CITIC Securities says AI trends have replaced macro risks as the core variable for US tech stocks in H2 2026, with $750 billion in hyperscaler capex at stake.
CITIC Securities says AI trends have replaced macro risks as the core variable for US tech stocks in H2 2026, with $750 billion in hyperscaler capex at stake.

AI monetization and capital spending sustainability have replaced macro tail risks as the central questions for US tech stocks, with hyperscalers projected to spend more than $750 billion on AI infrastructure in 2026, according to Intellectia.ai.
"Market understanding of AI is returning to rationality, with more urgent demands for short-term ROI," CITIC Securities said in a July 14 research report. The brokerage identified AI monetization, hyperscaler capex sustainability, and value chain allocation as the three focal points for the second half.
The tension is already visible in chip stocks. The PHLX Semiconductor Index has gained about 60 percent this year, yet strong earnings from Samsung and Cerebras triggered sell-offs as markets priced in perfection. Samsung projected a massive profit increase on memory strength; its stock fell after a 360 percent rally over the prior 12 months. Meta Platforms plans to sell excess computing capacity — bulls see smart monetization while bears read it as a sign of overbuying.

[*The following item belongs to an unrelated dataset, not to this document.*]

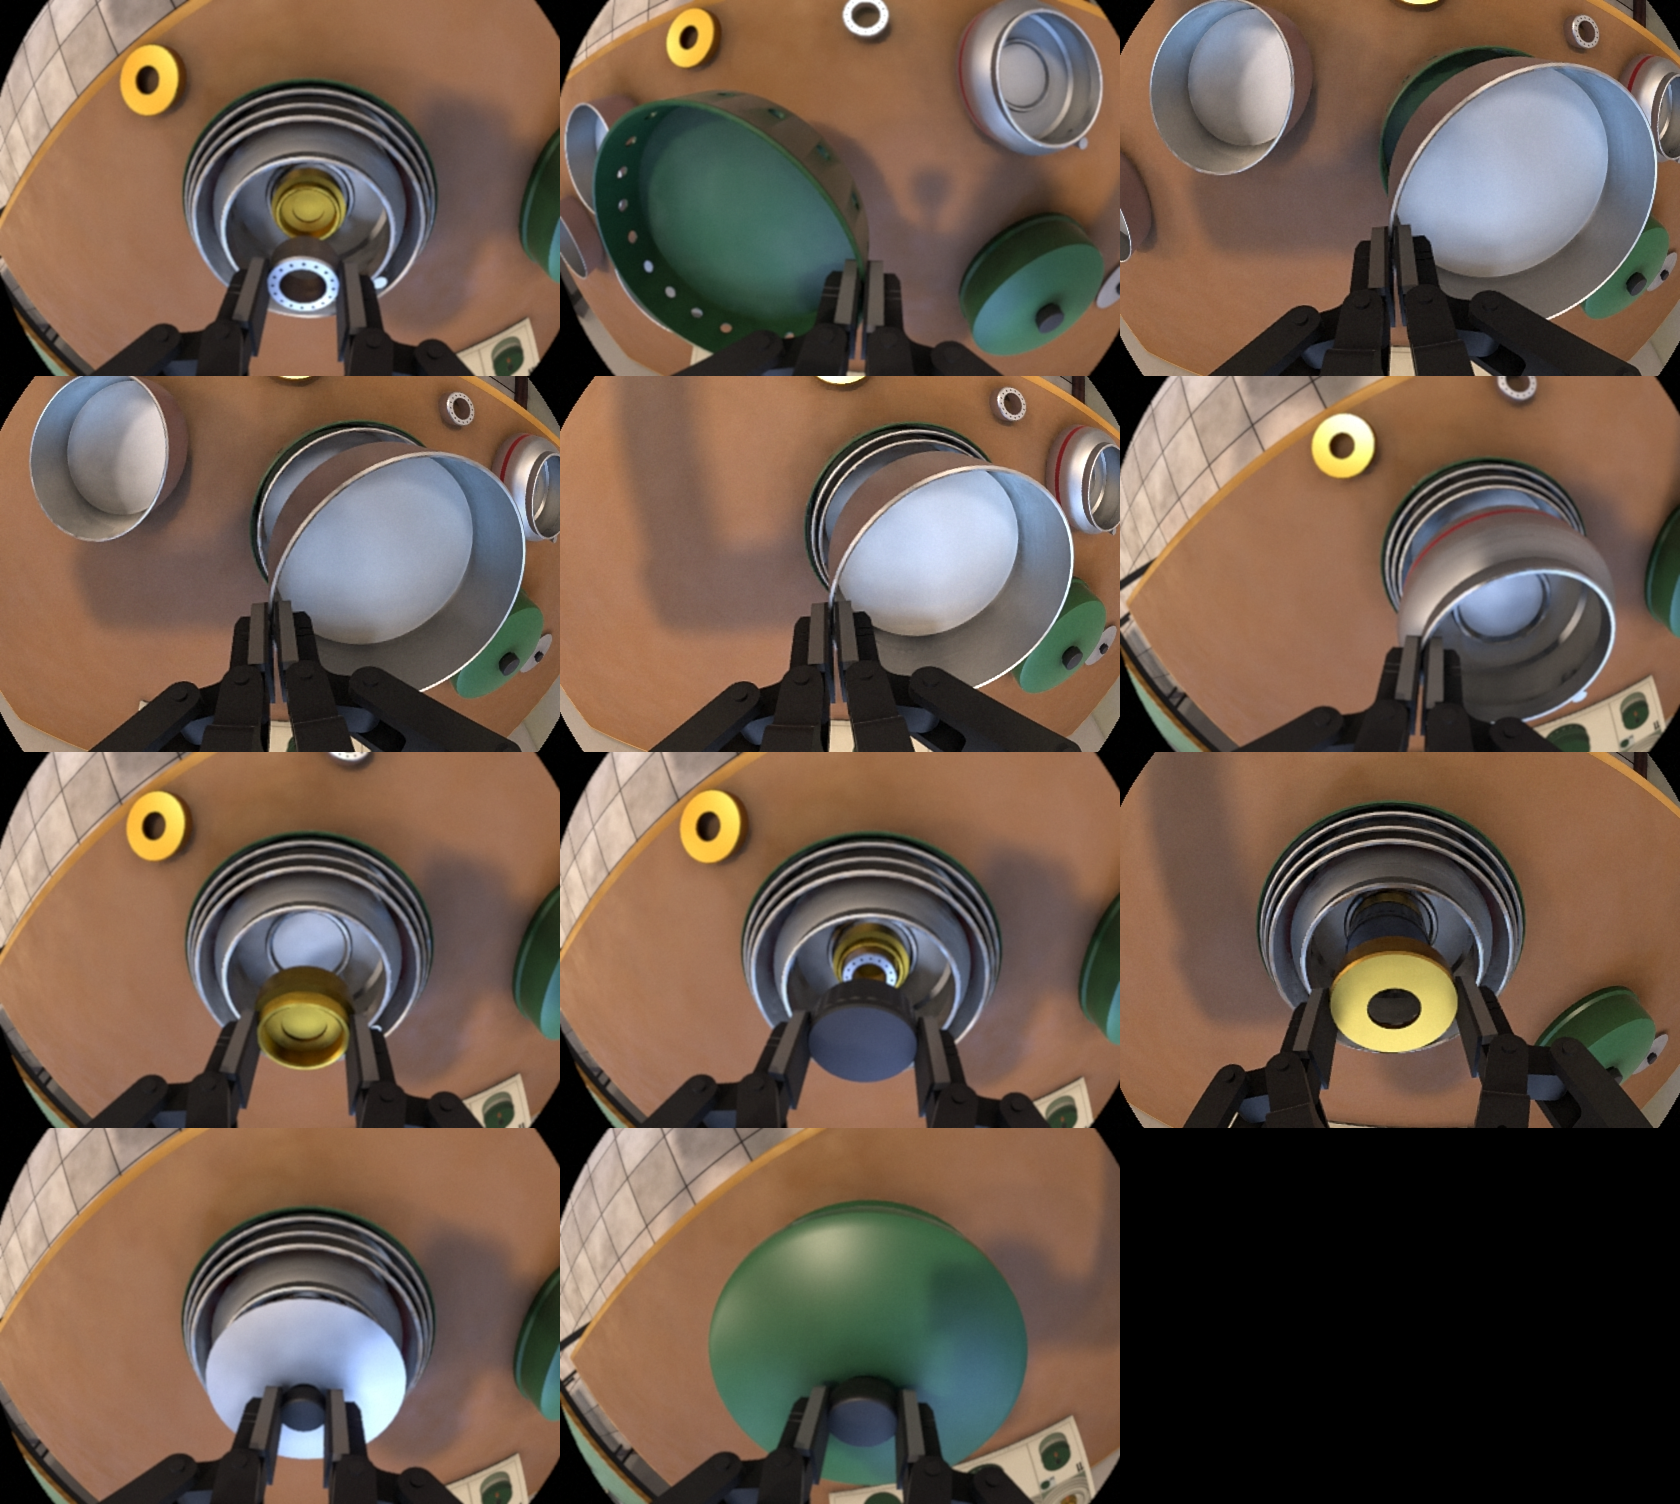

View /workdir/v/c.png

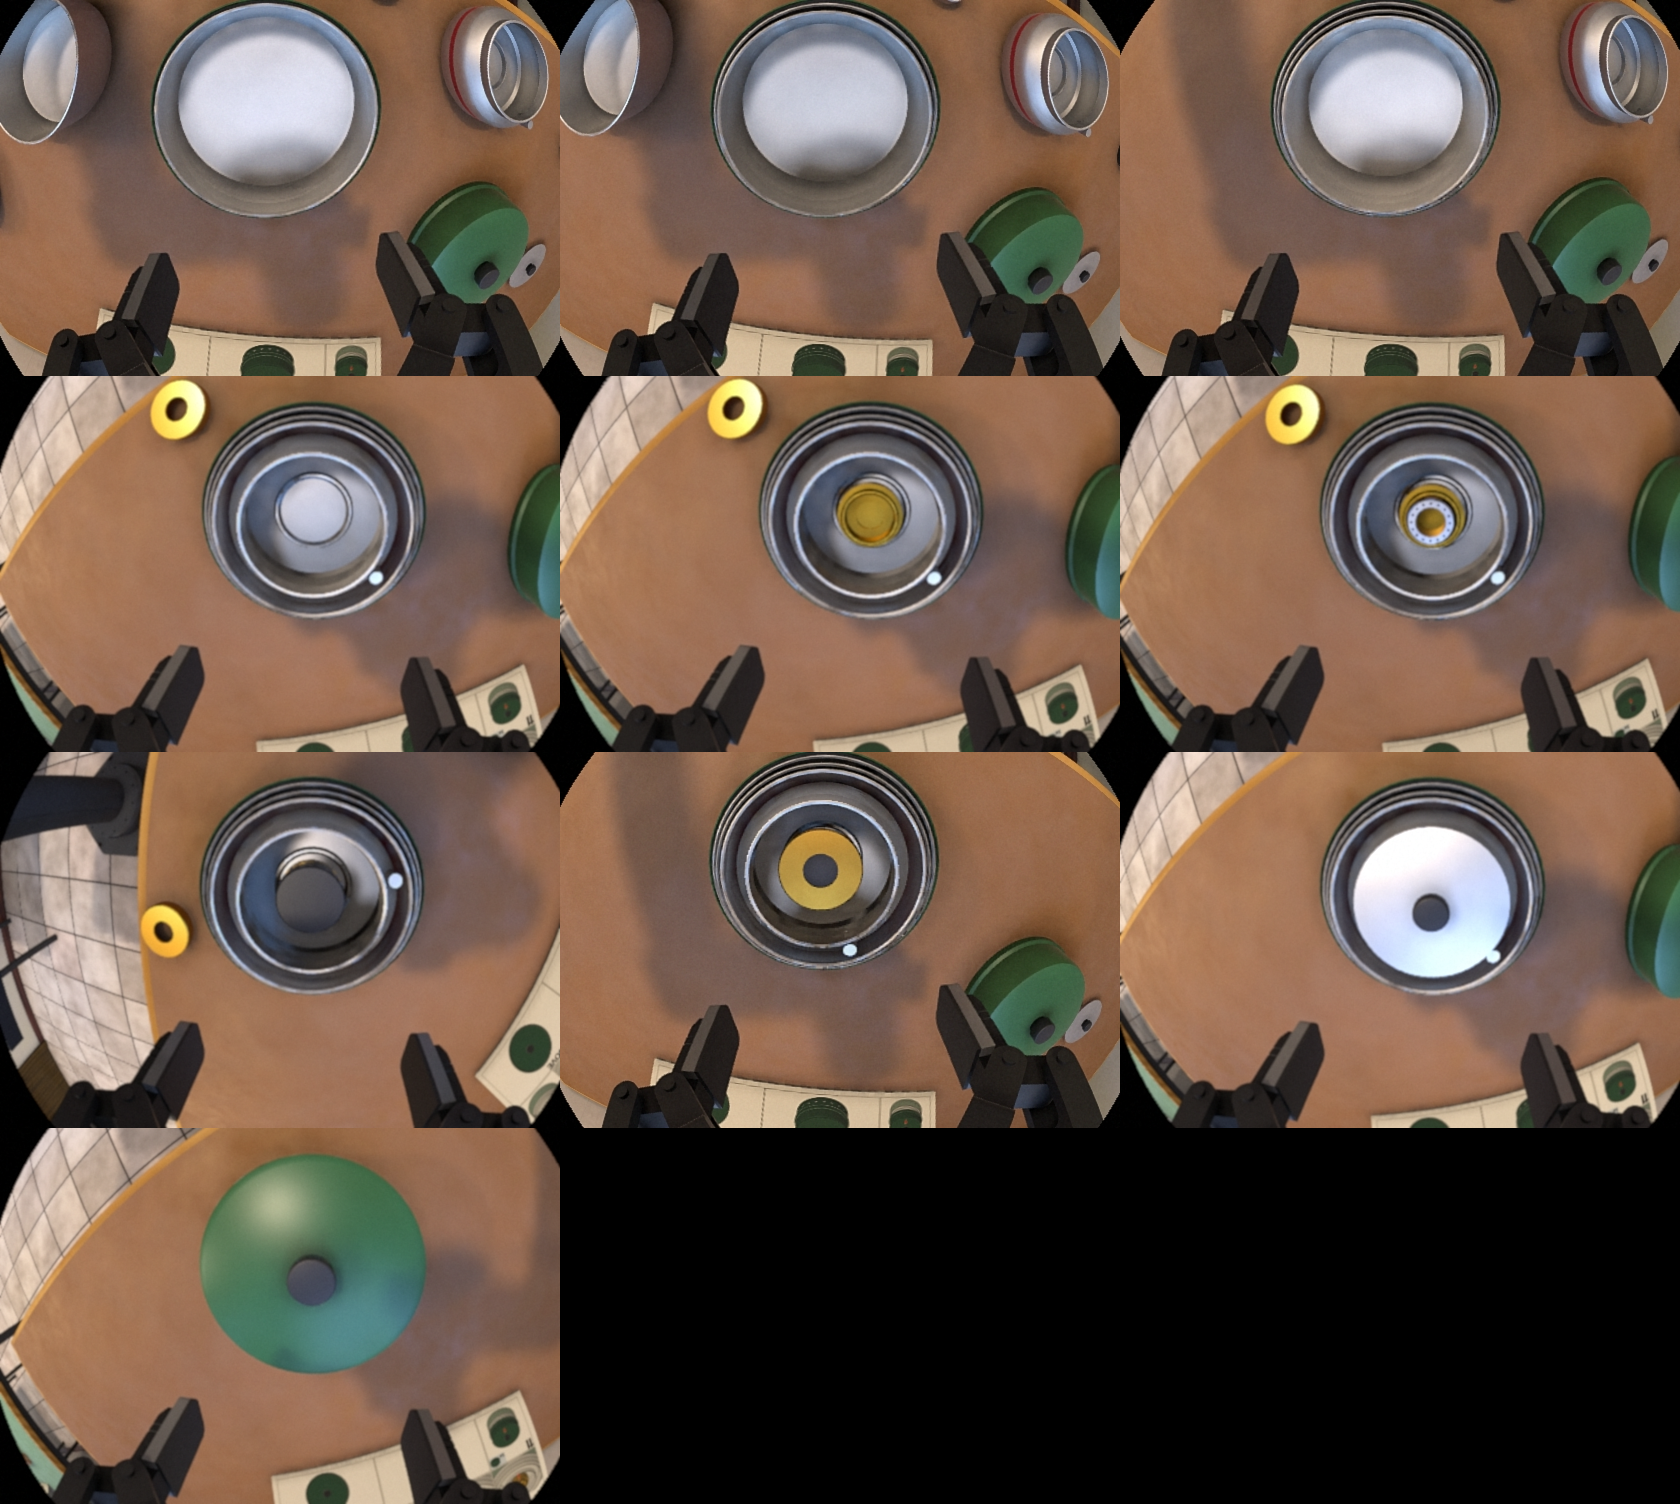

The gap between real demand and elevated expectations will sustain volatility. Pat Gelsinger, former Intel chief now at Playground Global, calls AI demand almost unlimited, with energy as the sole real constraint. Lumentum reports its data-center components sold out five years in advance. The question is whether current stock prices reflect that trajectory or have raced too far ahead.
Energy Emerges as the Binding Constraint
Power availability now dictates the pace of AI expansion. Grids cannot scale on quarterly timelines; permitting drags for years. Nvidia-backed startups raised fresh rounds this spring to address data-center electricity shortages. Turbines, transmission lines and fuel contracts move far slower than silicon wafers. Chipmakers ship product while operators wait for the juice to run it. That mismatch explains why infinite demand collides with finite reality.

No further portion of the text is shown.